Research Credit – Qualified Research Expenses

  • The credit is 22.5% for QREs up to $111,111 and 16.9% for the remaining QREs, which exceed the base period expenses.
  • QREs and base period expenses have the same meaning as defined in IRC Section 41, provided that such expenses were incurred after July 1, 1994.
  • The investment tax credit and the credit for research and development property must be used before the credit for qualified research expenses.
  • The credit allowed shall not reduce the tax liability by more than 50%, and in the case of corporations, to less than the minimum fixed by  RI 44-11-2(e)
  • Any unused credit may be carried forward up to 7 years.

What are the Potential Benefits of this Tax Credit?

There are several benefits to realizing the R&D tax credit.
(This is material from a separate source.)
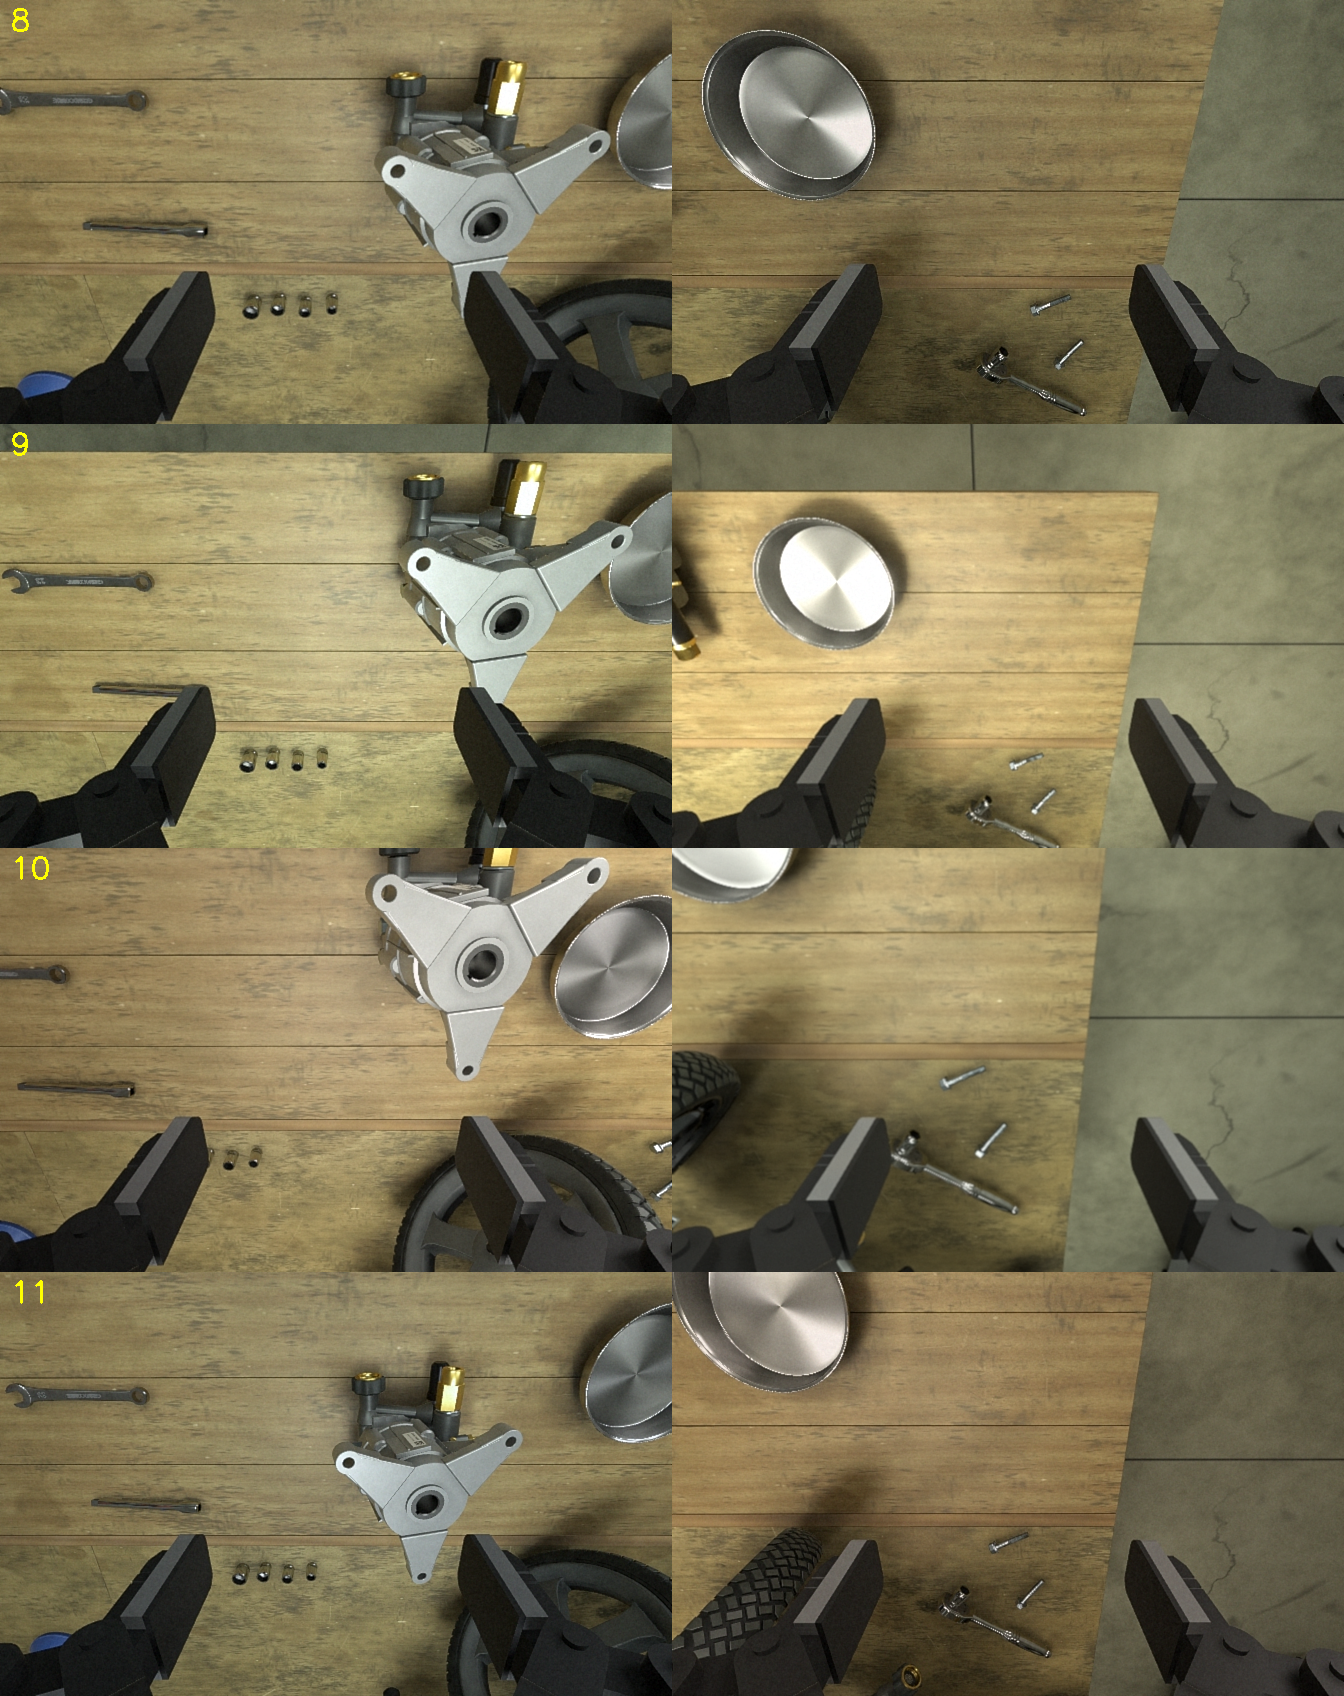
These benefits can include the following:

  • Receive up to 12-16 cents of federal and state R&D tax credits for every qualified dollar
  • Create a dollar-for-dollar reduction in your federal and state income tax liability
  • Increase earnings-per-share
  • Reduce your effective tax rate
  • Improve cash flow
  • Carry forward the credit up to 20 years
  • Perform look back studies to recognize unclaimed credits for open tax years (generally 3 or 4 years)
  • Utilize the federal R&D tax credit against payroll tax (applicable to certain startup companies)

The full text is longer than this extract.